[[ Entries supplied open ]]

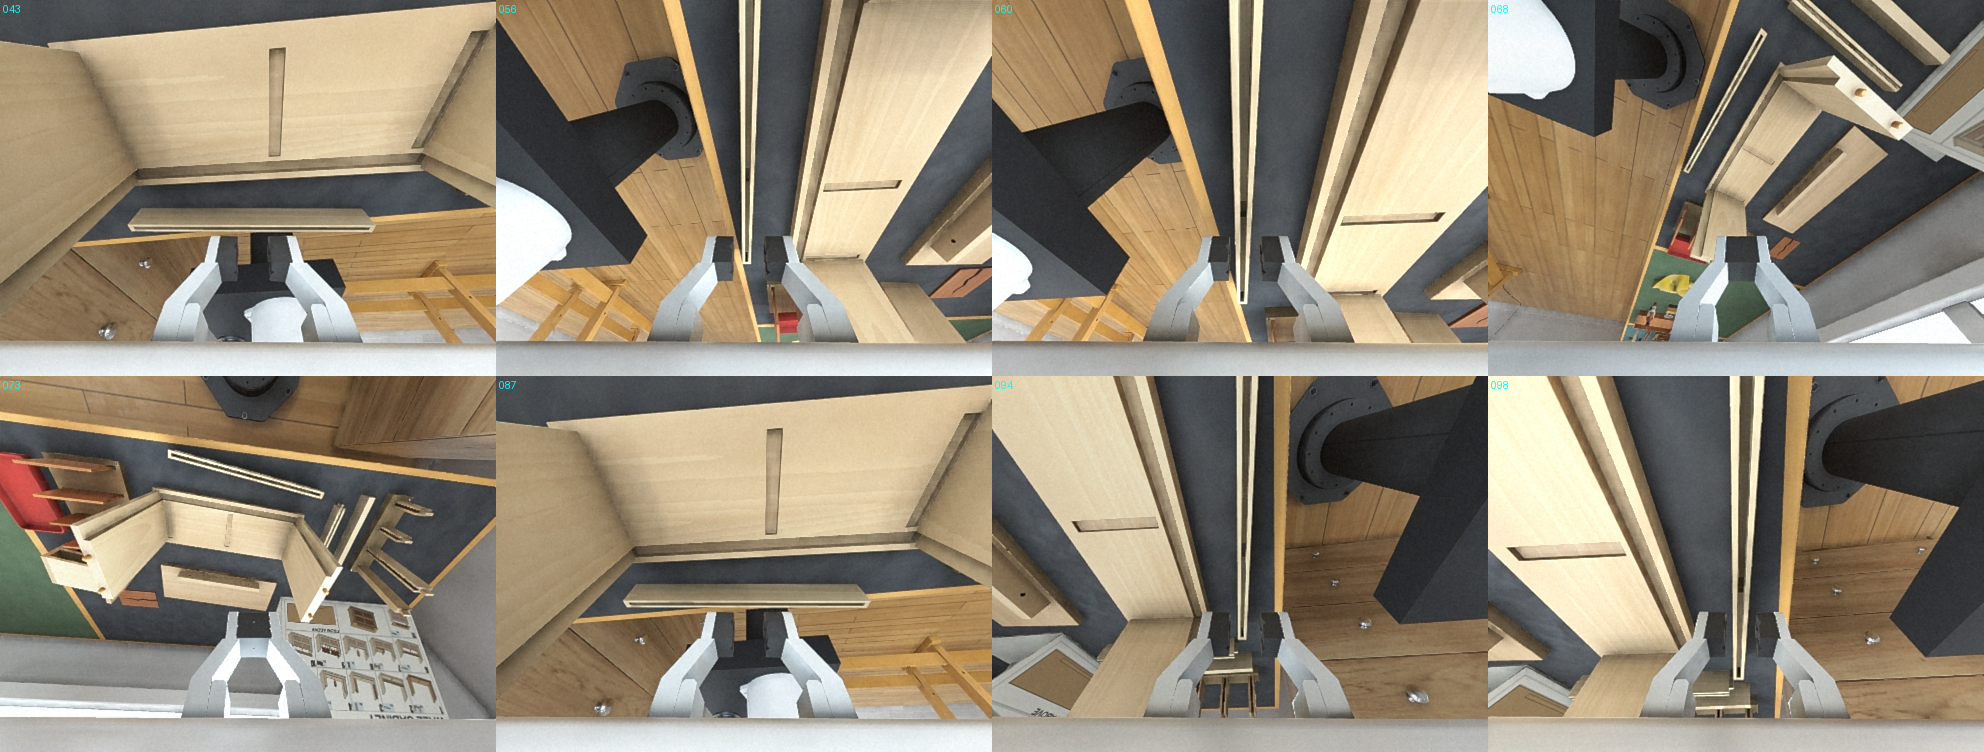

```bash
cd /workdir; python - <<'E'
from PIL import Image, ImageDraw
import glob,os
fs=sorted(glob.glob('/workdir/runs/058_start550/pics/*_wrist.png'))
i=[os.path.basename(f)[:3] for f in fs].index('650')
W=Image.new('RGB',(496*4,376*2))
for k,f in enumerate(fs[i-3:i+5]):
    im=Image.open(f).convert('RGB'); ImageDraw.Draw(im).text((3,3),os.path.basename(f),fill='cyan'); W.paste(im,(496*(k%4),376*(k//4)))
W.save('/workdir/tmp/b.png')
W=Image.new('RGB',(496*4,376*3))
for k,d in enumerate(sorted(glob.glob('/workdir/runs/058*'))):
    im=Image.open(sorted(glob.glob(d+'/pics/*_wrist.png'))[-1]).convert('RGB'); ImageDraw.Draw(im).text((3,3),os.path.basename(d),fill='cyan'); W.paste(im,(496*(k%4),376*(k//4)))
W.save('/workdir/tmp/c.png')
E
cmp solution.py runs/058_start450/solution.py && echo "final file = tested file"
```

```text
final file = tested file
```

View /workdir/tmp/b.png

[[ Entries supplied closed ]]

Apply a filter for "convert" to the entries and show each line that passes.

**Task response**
    im=Image.open(f).convert('RGB'); ImageDraw.Draw(im).text((3,3),os.path.basename(f),fill='cyan'); W.paste(im,(496*(k%4),376*(k//4)))
    im=Image.open(sorted(glob.glob(d+'/pics/*_wrist.png'))[-1]).convert('RGB'); ImageDraw.Draw(im).text((3,3),os.path.basename(d),fill='cyan'); W.paste(im,(496*(k%4),376*(k//4)))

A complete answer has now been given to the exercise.